General Estimate of Houston's Character.

It has been said by one already frequently quoted, "That Gen. Houston's judgment was pre-eminently calm and thoughtful; his very bursts of tempestuous passion (in early life) were premeditated. In intercourse with Houston running through more than a quarter of a century I never imagined there was more than one human being to whose judgment he deferred, and to which he postponed his own. That man v/as Andrew Jackson."Just before Jackson's death he visited the Hero of New Orleans at the Hermitage. The "Hero of San Jacinto" went to bid a last adieu to his earliest and most lasting personal and political friend.

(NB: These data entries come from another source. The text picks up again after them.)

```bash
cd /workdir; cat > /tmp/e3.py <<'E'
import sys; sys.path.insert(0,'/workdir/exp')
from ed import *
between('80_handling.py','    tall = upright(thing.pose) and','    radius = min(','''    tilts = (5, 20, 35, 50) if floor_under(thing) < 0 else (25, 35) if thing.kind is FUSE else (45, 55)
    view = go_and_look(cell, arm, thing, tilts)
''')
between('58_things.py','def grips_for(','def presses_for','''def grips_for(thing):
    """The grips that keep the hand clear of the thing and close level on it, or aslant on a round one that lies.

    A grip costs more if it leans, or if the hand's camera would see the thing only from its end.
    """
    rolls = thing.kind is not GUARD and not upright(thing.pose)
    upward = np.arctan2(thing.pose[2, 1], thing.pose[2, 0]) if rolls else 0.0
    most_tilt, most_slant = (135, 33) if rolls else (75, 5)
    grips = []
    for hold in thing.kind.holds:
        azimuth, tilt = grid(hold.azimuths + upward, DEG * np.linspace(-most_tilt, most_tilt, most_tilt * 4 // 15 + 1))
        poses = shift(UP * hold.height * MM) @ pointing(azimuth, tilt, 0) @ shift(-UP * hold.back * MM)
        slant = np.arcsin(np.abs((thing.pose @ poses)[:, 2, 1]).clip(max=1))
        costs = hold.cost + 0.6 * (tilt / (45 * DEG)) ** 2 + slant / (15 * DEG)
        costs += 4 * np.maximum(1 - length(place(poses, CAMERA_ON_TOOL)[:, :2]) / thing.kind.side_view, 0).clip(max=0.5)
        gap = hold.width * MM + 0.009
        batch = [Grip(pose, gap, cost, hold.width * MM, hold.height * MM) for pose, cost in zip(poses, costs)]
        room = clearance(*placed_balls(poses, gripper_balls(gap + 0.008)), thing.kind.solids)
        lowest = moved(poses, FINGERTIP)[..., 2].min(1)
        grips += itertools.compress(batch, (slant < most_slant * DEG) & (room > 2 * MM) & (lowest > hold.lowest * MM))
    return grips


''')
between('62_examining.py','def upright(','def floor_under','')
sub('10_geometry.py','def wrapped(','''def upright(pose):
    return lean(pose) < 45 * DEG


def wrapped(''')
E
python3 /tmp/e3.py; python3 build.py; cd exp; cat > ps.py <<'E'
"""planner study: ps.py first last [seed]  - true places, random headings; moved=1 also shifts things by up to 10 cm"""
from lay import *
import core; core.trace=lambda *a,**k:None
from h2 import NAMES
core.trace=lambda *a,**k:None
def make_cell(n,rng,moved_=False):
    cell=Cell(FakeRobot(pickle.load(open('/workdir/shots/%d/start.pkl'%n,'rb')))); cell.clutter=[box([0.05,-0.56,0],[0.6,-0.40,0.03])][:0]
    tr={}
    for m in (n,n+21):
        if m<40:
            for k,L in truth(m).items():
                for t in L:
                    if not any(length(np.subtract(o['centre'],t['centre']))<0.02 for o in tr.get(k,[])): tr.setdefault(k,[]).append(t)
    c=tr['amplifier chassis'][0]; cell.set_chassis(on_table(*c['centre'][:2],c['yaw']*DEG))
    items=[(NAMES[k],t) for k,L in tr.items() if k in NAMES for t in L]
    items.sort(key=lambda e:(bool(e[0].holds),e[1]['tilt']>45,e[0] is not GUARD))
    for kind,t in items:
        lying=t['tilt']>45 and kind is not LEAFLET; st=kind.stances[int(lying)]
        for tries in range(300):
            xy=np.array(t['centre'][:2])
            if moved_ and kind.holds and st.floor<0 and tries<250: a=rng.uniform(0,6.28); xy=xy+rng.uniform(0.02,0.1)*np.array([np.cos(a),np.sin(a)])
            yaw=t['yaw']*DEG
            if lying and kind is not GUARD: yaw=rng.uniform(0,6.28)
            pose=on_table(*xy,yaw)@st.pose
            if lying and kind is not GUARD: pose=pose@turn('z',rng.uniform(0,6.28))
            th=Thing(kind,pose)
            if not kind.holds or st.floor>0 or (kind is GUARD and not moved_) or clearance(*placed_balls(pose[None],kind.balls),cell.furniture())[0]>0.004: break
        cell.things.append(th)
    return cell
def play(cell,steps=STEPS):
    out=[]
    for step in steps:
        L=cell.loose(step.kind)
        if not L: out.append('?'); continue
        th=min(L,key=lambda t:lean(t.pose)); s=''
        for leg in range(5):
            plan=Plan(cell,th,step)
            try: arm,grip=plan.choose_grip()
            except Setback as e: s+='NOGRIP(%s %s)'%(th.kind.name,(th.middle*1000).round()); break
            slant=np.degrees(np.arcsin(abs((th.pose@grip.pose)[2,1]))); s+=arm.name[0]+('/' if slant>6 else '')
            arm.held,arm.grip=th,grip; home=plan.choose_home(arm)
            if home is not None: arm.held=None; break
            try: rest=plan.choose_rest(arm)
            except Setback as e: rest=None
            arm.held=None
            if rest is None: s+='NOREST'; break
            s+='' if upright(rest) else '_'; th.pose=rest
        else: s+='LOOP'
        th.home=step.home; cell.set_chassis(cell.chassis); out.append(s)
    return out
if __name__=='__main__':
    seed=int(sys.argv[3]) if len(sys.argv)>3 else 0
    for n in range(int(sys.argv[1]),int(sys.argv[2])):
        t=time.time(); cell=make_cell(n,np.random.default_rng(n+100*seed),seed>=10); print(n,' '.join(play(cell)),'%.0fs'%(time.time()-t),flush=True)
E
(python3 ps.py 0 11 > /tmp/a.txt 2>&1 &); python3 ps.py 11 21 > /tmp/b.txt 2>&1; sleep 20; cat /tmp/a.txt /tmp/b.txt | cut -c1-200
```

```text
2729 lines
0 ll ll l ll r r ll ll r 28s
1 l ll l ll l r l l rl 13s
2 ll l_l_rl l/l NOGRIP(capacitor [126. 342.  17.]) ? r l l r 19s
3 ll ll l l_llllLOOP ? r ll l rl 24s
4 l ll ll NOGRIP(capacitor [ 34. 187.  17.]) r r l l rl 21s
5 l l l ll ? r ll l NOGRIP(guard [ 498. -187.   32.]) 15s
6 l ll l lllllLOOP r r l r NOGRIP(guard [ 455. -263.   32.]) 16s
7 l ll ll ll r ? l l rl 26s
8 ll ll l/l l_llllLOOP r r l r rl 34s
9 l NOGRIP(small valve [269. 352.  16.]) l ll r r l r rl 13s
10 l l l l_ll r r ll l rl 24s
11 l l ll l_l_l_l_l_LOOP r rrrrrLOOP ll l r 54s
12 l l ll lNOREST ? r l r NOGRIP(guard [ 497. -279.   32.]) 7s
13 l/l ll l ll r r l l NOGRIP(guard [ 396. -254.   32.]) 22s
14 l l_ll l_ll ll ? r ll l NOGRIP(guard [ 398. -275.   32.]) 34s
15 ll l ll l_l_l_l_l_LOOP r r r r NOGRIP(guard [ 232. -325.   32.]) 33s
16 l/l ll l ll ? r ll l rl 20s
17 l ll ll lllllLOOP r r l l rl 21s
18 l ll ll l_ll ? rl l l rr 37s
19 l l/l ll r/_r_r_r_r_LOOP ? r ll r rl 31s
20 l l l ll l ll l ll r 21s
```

It was an affecting meeting. Houston's noble wife, who was present, described it as one of the most remarkable imaginable. Both were patriots, soldiers, leaders, statesmen. Both had perilled life in youth on the battle-field for their country. Jackson loved the Union, the United States; yet not even he ever loved the Union of the States with more intense affection than Houston.

The history of Sam Houston is alike the property of the American people at large, and of the people of Texas specially. The part which he bore in the liberation of an oppressed colony, in gathering ardent and invincible spirits about him, in leading them to victory, his skill as a General, his statesmanship as Congressman, President, Senator, and Governor, will ever form one of the brightest pages of American history.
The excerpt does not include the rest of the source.